I’ve been hiding . . . and I’m tired.
I’m tired of shopping in plus size stores.
Tired of making love with the lights off.
Tired of staying out of the spotlight because I don’t want people looking at me.
Tired of looking around to see if I’m the biggest in the room, and celebrating when I’m not.
I’m just plain sick and tired of wearing this FAT SUIT!
I originally put it on because it made me feel safe. It protected me when those who should have didn’t. The scariest part of all is that sometimes it protected me from myself when I wasn’t strong enough or brave enough to say no.
But that is all behind me now, and I’m finally ready to love myself and take care of ME in the way I deserve. I can do this because, for the very first time, I feel SAFE. This is mostly due to my amazing husband. He is my soft place to fall, and I know that he will never hurt me. His love makes me feel safe to uncover who I really am and stop hiding.
I’ve dieted on and off pretty much my whole adult life. So why will this time be different? Because I’ve been working on the INSIDE, and I know what purposes the extra weight has served in my life. Those issues are finally behind me, so this will be the last time I make the decision to begin once again.
Find Your Why
I use a tool that helps me when I’m trying to narrow down my feelings or get to the root cause of a problem. It’s called the FIVE WHYS. Here’s an example:
Question 1: Why do I want to lose weight?
Answer: Because I want to look better.
Question 2: Why do I want to look better?
Answer: I want to feel better about myself and be more confident.
Question 3: Why do I want to feel better about myself and be more confident?
Answer: I think people will like me more.
Question 4: Why does it matter if people like you?
Answer: Because if other people don’t like me, then I don’t like myself.

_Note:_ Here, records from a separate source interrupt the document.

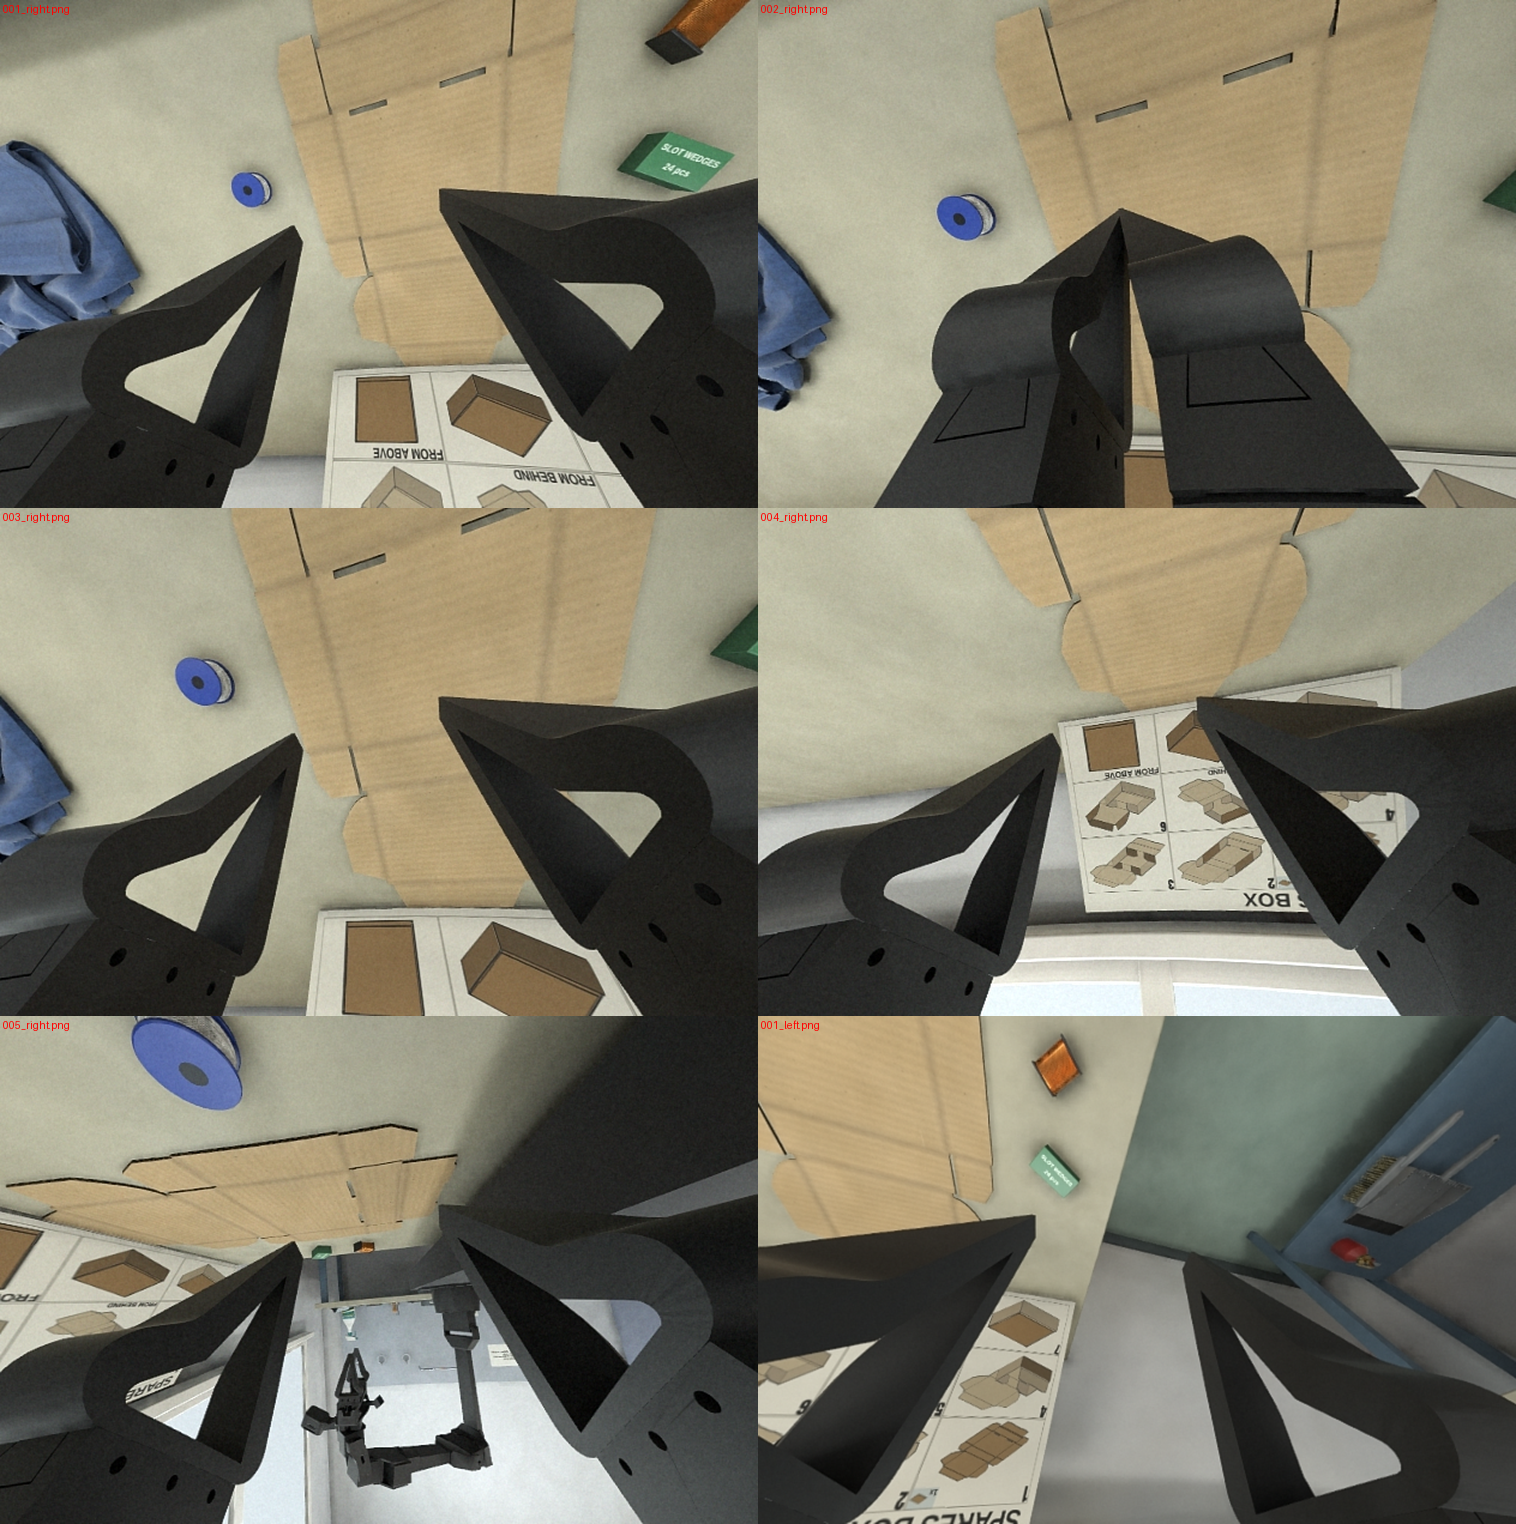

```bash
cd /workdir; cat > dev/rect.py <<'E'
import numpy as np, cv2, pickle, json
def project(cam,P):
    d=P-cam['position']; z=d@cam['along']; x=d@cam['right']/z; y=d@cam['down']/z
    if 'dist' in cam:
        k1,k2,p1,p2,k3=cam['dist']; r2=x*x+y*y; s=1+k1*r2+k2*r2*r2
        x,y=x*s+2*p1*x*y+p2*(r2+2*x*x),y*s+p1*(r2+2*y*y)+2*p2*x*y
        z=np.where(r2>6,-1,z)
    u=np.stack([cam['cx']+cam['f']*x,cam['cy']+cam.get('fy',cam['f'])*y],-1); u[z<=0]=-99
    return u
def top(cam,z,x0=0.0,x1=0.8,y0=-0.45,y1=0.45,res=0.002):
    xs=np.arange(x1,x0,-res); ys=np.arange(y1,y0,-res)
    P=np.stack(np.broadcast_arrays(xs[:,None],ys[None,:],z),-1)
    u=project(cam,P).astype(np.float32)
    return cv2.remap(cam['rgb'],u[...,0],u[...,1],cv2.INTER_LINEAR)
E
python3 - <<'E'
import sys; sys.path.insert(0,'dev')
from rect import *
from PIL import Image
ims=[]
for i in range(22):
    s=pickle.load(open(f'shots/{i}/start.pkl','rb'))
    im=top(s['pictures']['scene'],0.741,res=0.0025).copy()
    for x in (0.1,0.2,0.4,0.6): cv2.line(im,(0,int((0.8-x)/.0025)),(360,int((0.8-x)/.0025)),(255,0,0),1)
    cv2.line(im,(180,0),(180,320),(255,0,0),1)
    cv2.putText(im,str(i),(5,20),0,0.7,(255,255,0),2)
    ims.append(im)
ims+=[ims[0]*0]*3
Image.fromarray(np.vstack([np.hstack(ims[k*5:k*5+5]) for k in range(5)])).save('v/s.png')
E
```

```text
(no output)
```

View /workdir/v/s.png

Question 5: Why don’t you like yourself?
Answer: Because I’m ashamed of things that have happened in the past.
Interesting, huh? So essentially, I’m wearing 100 pounds of shame . . . and it’s heavy! I’m not naive enough to believe that losing weight is going to solve all my problems. But the fact that I’m finally ready is a good indicator that all the work I’ve been doing on the INSIDE is ready to manifest itself on the outside.
And just to be clear, I’m not going on some crazy diet. I’m creating a new life style for myself with the end goal of health and happiness. I’m expecting weight loss as a result, but I don’t care how long it takes. I know it won’t be easy, but I’m determined to make it work this time.